Adventures in Germany
• I returned to enter the meeting room while my partner, Matt, was running the program. A manager in the hall stopped me and said, “That meeting is already in session, are you sure you’re in the right place?” I pointed to the picture of me on the wall with the meeting name. He did a triple take. “You are so much better looking in person, sir,” he said as he opened the door for me.
• I told one group that they weren’t very enthusiastic. A man in the back shouted out, “We are German!”
• I was looking for the rest room and heard a man speaking German who exited another meeting. I assumed he was going where I was going and followed on his heels. He led me to the door and politely opened it for me. And we both walked into the ladies room.
• The front desk agent in Hamburg warned me that breakfast wasn’t included in my room rate. I hadn’t made the reservation, so I upgraded to a suite. “Then breakfast IS included,” she informed me. She escorted me to the suite and pointed out the water bottles were included in my rate, as was wifi, but the mini-bar was not. My morning newspaper was. I started to make a list.
• The German airports in Hamburg and Munich are quite magnificent. When you exit in Munich a series of cameras takes a picture of your face from varied angles for comparison with terrorists. If you cover your face, two guys meet you at the bottom of the escalator.
• A pretty, smiling blonde had on a flak jacket and rested her arms on a submachine gun slung around her neck, standing at her security post. I decided sexual harassment was out of the question.

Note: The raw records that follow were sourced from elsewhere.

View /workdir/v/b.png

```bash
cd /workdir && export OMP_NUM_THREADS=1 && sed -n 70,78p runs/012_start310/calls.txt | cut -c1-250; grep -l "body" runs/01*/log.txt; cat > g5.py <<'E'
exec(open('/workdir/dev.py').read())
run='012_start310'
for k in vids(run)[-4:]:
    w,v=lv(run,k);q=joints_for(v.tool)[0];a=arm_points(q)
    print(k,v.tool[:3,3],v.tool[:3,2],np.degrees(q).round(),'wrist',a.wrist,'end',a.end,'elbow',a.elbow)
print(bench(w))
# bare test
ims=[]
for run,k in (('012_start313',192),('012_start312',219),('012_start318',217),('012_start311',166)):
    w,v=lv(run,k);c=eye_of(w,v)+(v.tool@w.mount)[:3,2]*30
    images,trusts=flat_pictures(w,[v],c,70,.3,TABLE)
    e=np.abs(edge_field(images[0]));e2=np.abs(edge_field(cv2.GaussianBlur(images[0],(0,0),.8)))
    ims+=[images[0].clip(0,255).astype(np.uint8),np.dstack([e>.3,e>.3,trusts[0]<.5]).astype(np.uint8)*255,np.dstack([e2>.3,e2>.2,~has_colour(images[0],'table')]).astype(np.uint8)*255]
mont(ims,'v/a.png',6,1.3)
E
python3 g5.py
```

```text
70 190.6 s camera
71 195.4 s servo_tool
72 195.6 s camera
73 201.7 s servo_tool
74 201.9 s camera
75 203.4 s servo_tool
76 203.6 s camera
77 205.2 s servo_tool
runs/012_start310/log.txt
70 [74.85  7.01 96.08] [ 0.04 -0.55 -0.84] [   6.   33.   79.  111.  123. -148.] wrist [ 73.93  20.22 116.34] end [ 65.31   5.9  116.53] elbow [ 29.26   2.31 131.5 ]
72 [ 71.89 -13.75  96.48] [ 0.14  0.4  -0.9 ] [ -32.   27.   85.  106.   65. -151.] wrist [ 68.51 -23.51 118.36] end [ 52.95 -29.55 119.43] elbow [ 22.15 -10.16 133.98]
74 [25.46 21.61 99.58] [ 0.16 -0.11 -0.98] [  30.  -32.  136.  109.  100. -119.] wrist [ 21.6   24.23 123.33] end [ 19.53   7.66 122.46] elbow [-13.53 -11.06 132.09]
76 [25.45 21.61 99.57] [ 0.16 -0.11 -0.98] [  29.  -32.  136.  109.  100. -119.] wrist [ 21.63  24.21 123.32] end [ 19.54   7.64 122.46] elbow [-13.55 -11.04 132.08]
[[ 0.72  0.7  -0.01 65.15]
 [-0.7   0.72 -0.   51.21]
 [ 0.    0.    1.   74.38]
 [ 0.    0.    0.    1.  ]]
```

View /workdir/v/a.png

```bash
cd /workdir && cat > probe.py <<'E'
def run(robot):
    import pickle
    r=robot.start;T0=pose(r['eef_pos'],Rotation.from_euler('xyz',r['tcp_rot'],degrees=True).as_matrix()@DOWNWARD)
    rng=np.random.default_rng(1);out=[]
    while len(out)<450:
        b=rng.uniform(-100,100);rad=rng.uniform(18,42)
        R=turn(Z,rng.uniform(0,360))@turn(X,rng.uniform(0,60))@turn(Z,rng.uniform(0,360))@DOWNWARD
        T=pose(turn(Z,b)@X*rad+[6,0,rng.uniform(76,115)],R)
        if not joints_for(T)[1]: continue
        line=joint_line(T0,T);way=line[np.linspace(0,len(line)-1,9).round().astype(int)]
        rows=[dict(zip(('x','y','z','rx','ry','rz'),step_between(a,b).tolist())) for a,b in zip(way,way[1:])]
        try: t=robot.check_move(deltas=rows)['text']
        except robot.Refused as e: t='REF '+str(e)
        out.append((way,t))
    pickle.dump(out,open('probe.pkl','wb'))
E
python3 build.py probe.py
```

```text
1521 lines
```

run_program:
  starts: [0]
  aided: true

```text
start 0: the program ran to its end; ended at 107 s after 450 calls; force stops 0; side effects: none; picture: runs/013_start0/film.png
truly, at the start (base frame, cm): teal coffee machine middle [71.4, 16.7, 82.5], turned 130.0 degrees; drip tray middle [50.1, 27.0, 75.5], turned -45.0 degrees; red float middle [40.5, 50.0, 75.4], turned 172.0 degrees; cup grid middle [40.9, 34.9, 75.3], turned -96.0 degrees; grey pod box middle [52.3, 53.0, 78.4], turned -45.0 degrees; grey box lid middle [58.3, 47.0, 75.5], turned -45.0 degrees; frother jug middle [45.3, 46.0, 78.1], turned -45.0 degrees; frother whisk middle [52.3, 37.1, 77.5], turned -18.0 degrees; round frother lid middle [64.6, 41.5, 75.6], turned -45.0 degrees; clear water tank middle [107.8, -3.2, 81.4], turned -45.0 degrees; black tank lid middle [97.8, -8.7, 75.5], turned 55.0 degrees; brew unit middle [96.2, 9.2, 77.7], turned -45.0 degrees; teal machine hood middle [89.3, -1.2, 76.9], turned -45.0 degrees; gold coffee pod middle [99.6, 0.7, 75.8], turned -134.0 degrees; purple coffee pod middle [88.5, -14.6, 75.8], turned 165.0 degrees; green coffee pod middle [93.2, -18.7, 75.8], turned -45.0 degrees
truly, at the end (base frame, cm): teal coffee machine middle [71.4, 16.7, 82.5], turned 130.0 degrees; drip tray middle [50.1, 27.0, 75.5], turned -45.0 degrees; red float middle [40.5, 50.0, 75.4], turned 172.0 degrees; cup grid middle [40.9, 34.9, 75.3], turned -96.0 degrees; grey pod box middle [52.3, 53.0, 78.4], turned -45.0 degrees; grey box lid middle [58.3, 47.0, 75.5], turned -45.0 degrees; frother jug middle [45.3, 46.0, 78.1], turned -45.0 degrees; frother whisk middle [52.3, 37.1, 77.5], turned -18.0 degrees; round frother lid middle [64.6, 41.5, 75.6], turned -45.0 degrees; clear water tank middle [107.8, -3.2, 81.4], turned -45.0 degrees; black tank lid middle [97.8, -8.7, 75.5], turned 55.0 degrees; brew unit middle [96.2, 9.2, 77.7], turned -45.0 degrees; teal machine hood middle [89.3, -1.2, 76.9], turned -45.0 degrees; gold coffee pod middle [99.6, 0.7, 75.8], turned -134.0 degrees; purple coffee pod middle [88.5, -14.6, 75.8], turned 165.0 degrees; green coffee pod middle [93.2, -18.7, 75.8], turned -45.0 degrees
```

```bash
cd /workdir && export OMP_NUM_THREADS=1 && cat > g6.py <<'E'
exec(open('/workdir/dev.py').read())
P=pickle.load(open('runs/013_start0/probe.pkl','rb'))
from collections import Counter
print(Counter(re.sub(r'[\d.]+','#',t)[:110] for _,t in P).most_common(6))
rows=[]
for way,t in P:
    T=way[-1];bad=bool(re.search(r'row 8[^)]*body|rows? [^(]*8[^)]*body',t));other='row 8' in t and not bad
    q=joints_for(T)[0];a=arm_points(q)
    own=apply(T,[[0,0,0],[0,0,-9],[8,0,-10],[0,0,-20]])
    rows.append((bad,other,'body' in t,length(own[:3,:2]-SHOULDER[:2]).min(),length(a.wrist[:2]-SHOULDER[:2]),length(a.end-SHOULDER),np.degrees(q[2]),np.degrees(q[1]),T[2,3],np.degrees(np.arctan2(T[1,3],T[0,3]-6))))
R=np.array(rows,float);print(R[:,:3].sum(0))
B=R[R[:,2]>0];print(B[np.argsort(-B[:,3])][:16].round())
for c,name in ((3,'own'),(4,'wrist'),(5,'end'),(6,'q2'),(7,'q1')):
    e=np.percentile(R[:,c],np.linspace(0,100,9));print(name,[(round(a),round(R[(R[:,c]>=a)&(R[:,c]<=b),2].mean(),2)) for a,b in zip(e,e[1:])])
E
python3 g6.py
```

• Matt and I got to the gate for a 6 pm plane at 4:45 so we asked to change our business class tickets to the 5:00 flight. We were told that we had to pay a couple of hundred euros in cash because of some kind of ticket variations. I said, “You have the seats open, doesn’t it make sense to just put us in them?” “No,” I was told, ” these are the rules.” “But you don’t lose any money, and you have our seats to resell on the next flight in addition.” “No, these are our rules.” “But the rules make no sense.” “But these are the rules.” Matt had already obtained the money from an ATM because he knew there was no sense questioning the rules.
• Lufthansa runs a great first class service to and from the US.